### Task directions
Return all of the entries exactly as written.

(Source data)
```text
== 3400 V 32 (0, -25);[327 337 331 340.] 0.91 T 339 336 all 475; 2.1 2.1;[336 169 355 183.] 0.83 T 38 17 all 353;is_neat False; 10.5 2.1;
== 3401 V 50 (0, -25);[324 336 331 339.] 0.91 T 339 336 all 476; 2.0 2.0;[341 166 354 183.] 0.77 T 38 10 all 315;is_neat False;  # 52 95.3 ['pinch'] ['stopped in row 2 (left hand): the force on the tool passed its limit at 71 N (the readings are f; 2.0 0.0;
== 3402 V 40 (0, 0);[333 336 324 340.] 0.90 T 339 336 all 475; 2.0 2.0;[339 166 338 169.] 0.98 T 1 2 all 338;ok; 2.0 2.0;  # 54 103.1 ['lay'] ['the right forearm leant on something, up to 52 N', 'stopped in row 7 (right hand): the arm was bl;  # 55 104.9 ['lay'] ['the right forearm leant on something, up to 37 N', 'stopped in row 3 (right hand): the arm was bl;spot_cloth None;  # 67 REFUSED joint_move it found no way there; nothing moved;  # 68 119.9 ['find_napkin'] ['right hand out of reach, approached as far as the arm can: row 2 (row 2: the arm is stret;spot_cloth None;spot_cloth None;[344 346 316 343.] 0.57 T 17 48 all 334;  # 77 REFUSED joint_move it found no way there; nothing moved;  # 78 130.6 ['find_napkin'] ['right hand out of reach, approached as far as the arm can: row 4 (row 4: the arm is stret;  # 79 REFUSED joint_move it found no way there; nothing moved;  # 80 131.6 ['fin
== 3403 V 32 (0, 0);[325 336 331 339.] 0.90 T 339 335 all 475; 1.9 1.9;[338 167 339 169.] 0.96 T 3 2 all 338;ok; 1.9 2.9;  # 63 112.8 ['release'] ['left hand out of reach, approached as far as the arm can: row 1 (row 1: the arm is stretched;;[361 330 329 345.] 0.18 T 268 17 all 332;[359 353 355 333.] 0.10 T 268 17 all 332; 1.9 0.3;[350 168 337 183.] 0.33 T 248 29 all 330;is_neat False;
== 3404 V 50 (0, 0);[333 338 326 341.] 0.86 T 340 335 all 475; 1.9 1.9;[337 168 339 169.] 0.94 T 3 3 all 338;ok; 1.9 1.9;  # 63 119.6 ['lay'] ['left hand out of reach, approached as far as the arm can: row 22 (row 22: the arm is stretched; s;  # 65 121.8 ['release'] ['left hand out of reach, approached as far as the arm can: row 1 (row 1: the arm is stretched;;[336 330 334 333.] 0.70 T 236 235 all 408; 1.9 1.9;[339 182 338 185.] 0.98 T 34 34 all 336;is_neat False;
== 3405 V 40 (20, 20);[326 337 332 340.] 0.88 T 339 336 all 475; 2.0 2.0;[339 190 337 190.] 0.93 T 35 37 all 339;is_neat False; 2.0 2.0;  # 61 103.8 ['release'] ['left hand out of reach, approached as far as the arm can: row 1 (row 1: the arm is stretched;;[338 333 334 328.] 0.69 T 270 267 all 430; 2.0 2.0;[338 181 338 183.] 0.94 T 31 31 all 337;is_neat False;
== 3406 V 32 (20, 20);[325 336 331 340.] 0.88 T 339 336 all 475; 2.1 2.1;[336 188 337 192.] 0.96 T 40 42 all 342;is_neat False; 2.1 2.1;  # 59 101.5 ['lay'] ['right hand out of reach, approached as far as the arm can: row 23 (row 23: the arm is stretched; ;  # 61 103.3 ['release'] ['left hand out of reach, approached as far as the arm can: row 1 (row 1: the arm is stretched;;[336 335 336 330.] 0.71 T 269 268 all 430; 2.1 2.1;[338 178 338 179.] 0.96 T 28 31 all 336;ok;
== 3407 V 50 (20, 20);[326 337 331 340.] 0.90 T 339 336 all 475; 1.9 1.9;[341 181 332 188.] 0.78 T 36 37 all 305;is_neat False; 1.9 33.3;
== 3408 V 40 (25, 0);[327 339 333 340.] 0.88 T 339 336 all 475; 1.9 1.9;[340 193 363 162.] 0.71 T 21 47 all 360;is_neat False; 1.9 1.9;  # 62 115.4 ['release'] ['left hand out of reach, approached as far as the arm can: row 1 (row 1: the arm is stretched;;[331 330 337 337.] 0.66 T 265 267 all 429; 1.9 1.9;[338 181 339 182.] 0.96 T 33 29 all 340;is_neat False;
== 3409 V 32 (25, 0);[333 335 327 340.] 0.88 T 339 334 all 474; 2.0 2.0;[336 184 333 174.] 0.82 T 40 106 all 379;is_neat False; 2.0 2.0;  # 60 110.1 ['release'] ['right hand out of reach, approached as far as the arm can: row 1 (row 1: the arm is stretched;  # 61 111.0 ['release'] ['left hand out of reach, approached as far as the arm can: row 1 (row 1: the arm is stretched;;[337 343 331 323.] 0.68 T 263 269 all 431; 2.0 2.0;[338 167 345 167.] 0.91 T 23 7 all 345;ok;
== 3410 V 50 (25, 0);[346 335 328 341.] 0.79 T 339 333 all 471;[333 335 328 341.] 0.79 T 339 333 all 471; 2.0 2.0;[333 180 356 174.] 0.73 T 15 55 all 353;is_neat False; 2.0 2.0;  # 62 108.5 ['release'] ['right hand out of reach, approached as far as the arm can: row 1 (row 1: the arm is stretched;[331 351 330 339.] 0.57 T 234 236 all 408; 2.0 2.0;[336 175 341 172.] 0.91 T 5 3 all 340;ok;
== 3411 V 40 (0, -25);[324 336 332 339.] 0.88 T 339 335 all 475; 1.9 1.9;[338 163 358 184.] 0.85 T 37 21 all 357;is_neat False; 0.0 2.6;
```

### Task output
```text
== 3400 V 32 (0, -25);[327 337 331 340.] 0.91 T 339 336 all 475; 2.1 2.1;[336 169 355 183.] 0.83 T 38 17 all 353;is_neat False; 10.5 2.1;
== 3401 V 50 (0, -25);[324 336 331 339.] 0.91 T 339 336 all 476; 2.0 2.0;[341 166 354 183.] 0.77 T 38 10 all 315;is_neat False;  # 52 95.3 ['pinch'] ['stopped in row 2 (left hand): the force on the tool passed its limit at 71 N (the readings are f; 2.0 0.0;
== 3402 V 40 (0, 0);[333 336 324 340.] 0.90 T 339 336 all 475; 2.0 2.0;[339 166 338 169.] 0.98 T 1 2 all 338;ok; 2.0 2.0;  # 54 103.1 ['lay'] ['the right forearm leant on something, up to 52 N', 'stopped in row 7 (right hand): the arm was bl;  # 55 104.9 ['lay'] ['the right forearm leant on something, up to 37 N', 'stopped in row 3 (right hand): the arm was bl;spot_cloth None;  # 67 REFUSED joint_move it found no way there; nothing moved;  # 68 119.9 ['find_napkin'] ['right hand out of reach, approached as far as the arm can: row 2 (row 2: the arm is stret;spot_cloth None;spot_cloth None;[344 346 316 343.] 0.57 T 17 48 all 334;  # 77 REFUSED joint_move it found no way there; nothing moved;  # 78 130.6 ['find_napkin'] ['right hand out of reach, approached as far as the arm can: row 4 (row 4: the arm is stret;  # 79 REFUSED joint_move it found no way there; nothing moved;  # 80 131.6 ['fin
== 3403 V 32 (0, 0);[325 336 331 339.] 0.90 T 339 335 all 475; 1.9 1.9;[338 167 339 169.] 0.96 T 3 2 all 338;ok; 1.9 2.9;  # 63 112.8 ['release'] ['left hand out of reach, approached as far as the arm can: row 1 (row 1: the arm is stretched;;[361 330 329 345.] 0.18 T 268 17 all 332;[359 353 355 333.] 0.10 T 268 17 all 332; 1.9 0.3;[350 168 337 183.] 0.33 T 248 29 all 330;is_neat False;
== 3404 V 50 (0, 0);[333 338 326 341.] 0.86 T 340 335 all 475; 1.9 1.9;[337 168 339 169.] 0.94 T 3 3 all 338;ok; 1.9 1.9;  # 63 119.6 ['lay'] ['left hand out of reach, approached as far as the arm can: row 22 (row 22: the arm is stretched; s;  # 65 121.8 ['release'] ['left hand out of reach, approached as far as the arm can: row 1 (row 1: the arm is stretched;;[336 330 334 333.] 0.70 T 236 235 all 408; 1.9 1.9;[339 182 338 185.] 0.98 T 34 34 all 336;is_neat False;
== 3405 V 40 (20, 20);[326 337 332 340.] 0.88 T 339 336 all 475; 2.0 2.0;[339 190 337 190.] 0.93 T 35 37 all 339;is_neat False; 2.0 2.0;  # 61 103.8 ['release'] ['left hand out of reach, approached as far as the arm can: row 1 (row 1: the arm is stretched;;[338 333 334 328.] 0.69 T 270 267 all 430; 2.0 2.0;[338 181 338 183.] 0.94 T 31 31 all 337;is_neat False;
== 3406 V 32 (20, 20);[325 336 331 340.] 0.88 T 339 336 all 475; 2.1 2.1;[336 188 337 192.] 0.96 T 40 42 all 342;is_neat False; 2.1 2.1;  # 59 101.5 ['lay'] ['right hand out of reach, approached as far as the arm can: row 23 (row 23: the arm is stretched; ;  # 61 103.3 ['release'] ['left hand out of reach, approached as far as the arm can: row 1 (row 1: the arm is stretched;;[336 335 336 330.] 0.71 T 269 268 all 430; 2.1 2.1;[338 178 338 179.] 0.96 T 28 31 all 336;ok;
== 3407 V 50 (20, 20);[326 337 331 340.] 0.90 T 339 336 all 475; 1.9 1.9;[341 181 332 188.] 0.78 T 36 37 all 305;is_neat False; 1.9 33.3;
== 3408 V 40 (25, 0);[327 339 333 340.] 0.88 T 339 336 all 475; 1.9 1.9;[340 193 363 162.] 0.71 T 21 47 all 360;is_neat False; 1.9 1.9;  # 62 115.4 ['release'] ['left hand out of reach, approached as far as the arm can: row 1 (row 1: the arm is stretched;;[331 330 337 337.] 0.66 T 265 267 all 429; 1.9 1.9;[338 181 339 182.] 0.96 T 33 29 all 340;is_neat False;
== 3409 V 32 (25, 0);[333 335 327 340.] 0.88 T 339 334 all 474; 2.0 2.0;[336 184 333 174.] 0.82 T 40 106 all 379;is_neat False; 2.0 2.0;  # 60 110.1 ['release'] ['right hand out of reach, approached as far as the arm can: row 1 (row 1: the arm is stretched;  # 61 111.0 ['release'] ['left hand out of reach, approached as far as the arm can: row 1 (row 1: the arm is stretched;;[337 343 331 323.] 0.68 T 263 269 all 431; 2.0 2.0;[338 167 345 167.] 0.91 T 23 7 all 345;ok;
== 3410 V 50 (25, 0);[346 335 328 341.] 0.79 T 339 333 all 471;[333 335 328 341.] 0.79 T 339 333 all 471; 2.0 2.0;[333 180 356 174.] 0.73 T 15 55 all 353;is_neat False; 2.0 2.0;  # 62 108.5 ['release'] ['right hand out of reach, approached as far as the arm can: row 1 (row 1: the arm is stretched;[331 351 330 339.] 0.57 T 234 236 all 408; 2.0 2.0;[336 175 341 172.] 0.91 T 5 3 all 340;ok;
== 3411 V 40 (0, -25);[324 336 332 339.] 0.88 T 339 335 all 475; 1.9 1.9;[338 163 358 184.] 0.85 T 37 21 all 357;is_neat False; 0.0 2.6;
```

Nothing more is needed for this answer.